Sesi strategis tingkat tinggi mempertemukan Shri Abhishek Singh, Sekretaris Tambahan, MeitY, CEO Misi IndiaAI dan DG, NIC, dalam perbincangan dengan Shri Vishal Dhupar, Direktur Pelaksana - Asia Selatan, NVIDIA, yang dimoderatori oleh Shri Sameer Jain, Direktur Pelaksana, Primus Partners. Diskusi ini membahas strategi India untuk mendemokratisasi infrastruktur AI, memperkuat kolaborasi publik-swasta, memungkinkan inovasi dalam skala besar, dan memajukan penciptaan AI Safety Commons global sembari membangun kapasitas sektor publik untuk AI yang bertanggung jawab dan tepercaya.

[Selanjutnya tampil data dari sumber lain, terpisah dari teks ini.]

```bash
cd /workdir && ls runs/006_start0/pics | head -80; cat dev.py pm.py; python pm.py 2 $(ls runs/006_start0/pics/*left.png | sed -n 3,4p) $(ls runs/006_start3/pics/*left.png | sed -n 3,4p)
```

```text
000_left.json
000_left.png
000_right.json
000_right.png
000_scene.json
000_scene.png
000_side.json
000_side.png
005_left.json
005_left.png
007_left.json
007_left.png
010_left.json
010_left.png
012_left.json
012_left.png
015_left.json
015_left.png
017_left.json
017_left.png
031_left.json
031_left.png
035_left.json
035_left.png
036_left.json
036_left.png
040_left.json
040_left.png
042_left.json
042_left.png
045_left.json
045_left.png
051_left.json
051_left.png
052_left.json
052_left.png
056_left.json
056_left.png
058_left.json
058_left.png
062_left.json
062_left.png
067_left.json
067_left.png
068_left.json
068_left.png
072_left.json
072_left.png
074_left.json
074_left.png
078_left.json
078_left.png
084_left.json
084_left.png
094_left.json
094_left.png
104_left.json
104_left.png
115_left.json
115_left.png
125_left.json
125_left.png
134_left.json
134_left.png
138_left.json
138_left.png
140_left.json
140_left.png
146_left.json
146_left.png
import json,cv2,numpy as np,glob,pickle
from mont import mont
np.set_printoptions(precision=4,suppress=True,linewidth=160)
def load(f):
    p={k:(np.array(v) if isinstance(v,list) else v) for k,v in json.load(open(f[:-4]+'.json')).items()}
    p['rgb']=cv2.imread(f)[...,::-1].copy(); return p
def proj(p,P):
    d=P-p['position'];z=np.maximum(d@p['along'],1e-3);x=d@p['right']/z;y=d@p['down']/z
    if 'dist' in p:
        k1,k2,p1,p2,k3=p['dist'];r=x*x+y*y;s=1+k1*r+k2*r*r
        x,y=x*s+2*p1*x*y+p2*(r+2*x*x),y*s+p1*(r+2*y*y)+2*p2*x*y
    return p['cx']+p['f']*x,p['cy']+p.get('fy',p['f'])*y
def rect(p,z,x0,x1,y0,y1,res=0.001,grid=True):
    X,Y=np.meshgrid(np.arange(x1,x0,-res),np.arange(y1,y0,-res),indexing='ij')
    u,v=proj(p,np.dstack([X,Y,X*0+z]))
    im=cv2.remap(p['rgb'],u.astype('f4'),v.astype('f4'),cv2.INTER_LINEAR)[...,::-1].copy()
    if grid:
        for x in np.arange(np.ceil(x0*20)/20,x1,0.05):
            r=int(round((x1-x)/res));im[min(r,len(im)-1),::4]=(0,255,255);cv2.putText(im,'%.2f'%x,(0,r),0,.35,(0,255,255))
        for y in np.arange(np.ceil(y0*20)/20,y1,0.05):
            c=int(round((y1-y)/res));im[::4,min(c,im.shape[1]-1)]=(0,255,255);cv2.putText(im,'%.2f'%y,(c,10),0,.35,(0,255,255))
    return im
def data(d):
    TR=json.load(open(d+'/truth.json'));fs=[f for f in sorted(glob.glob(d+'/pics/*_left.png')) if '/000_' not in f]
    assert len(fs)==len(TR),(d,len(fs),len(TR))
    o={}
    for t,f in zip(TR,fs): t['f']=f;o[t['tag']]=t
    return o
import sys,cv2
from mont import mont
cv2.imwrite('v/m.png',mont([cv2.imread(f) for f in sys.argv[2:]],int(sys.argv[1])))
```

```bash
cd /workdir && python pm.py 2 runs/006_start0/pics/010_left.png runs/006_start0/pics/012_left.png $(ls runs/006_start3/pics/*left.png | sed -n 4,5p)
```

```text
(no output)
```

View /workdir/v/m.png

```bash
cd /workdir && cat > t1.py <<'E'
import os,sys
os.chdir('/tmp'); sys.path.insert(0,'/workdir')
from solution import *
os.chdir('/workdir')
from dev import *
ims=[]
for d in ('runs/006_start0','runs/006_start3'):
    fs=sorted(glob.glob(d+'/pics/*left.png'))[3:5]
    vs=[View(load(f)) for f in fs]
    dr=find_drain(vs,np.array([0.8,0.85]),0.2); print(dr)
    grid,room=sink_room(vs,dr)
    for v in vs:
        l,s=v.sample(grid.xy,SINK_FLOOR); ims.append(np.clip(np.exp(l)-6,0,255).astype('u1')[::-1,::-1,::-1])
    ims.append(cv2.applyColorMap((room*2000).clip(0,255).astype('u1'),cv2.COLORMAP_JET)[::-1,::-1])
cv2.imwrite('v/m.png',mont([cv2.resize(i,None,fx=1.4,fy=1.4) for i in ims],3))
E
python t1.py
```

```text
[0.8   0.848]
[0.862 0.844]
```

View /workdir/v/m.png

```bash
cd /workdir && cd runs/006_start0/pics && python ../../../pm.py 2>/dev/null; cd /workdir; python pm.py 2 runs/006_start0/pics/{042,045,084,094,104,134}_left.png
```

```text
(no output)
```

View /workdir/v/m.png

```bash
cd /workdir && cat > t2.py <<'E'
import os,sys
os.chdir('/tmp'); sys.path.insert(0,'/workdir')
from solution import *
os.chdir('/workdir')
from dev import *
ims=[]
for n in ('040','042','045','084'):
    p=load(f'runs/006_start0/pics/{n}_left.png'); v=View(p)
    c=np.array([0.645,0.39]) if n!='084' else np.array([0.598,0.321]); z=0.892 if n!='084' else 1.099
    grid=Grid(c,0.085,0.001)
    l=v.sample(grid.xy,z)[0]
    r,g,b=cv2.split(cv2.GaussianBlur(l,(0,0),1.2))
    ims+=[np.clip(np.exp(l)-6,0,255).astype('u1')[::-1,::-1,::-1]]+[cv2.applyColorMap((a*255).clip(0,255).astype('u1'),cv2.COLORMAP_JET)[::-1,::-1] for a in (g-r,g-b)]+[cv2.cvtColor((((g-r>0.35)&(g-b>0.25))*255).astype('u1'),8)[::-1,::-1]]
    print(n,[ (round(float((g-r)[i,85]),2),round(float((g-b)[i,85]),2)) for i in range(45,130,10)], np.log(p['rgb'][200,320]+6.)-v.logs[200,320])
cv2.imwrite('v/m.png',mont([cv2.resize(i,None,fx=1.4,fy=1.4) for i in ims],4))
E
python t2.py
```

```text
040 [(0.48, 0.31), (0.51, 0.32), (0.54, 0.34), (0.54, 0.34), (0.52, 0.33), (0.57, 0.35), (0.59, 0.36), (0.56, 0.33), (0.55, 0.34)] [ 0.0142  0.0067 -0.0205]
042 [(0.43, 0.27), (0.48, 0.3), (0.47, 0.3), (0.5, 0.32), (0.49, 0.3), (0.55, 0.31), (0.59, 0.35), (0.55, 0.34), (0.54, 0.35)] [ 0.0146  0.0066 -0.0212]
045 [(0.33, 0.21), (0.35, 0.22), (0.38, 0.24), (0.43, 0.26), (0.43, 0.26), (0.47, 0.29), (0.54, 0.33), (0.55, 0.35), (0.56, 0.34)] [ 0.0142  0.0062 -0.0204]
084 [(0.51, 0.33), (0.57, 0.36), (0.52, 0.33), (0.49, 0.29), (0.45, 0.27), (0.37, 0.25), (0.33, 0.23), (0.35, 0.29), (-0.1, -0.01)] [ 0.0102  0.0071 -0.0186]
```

Kavita Bhatia, Ilmuwan ‘G’, Koordinator Grup, MeitY; COO Misi IndiaAI mempresentasikan gambaran umum Misi IndiaAI dan menguraikan visi dan prioritas India AI Impact Summit 2026

Konferensi ini juga menampilkan sesi tentang “Perspektif tentang AI Global, AI Nasional, dan AI Regional”, yang dibawakan oleh Sh. Avinash Sharma, Profesor, IIT Jodhpur, yang menyoroti bagaimana lembaga penelitian regional dapat memainkan peran penting dalam membentuk solusi AI yang relevan dan sesuai dengan konteks global.

Sesi tematik paralel membahas aplikasi AI di dunia nyata di seluruh tata kelola, infrastruktur, inovasi, etika, dan ketenagakerjaan.

Konferensi Dampak AI Regional Rajasthan berfungsi sebagai tonggak regional yang signifikan menjelang India AI Impact Summit 2026, yang memperkuat komitmen India dalam memanfaatkan AI untuk kepentingan publik, pertumbuhan inklusif, dan pembangunan berkelanjutan di seluruh wilayah.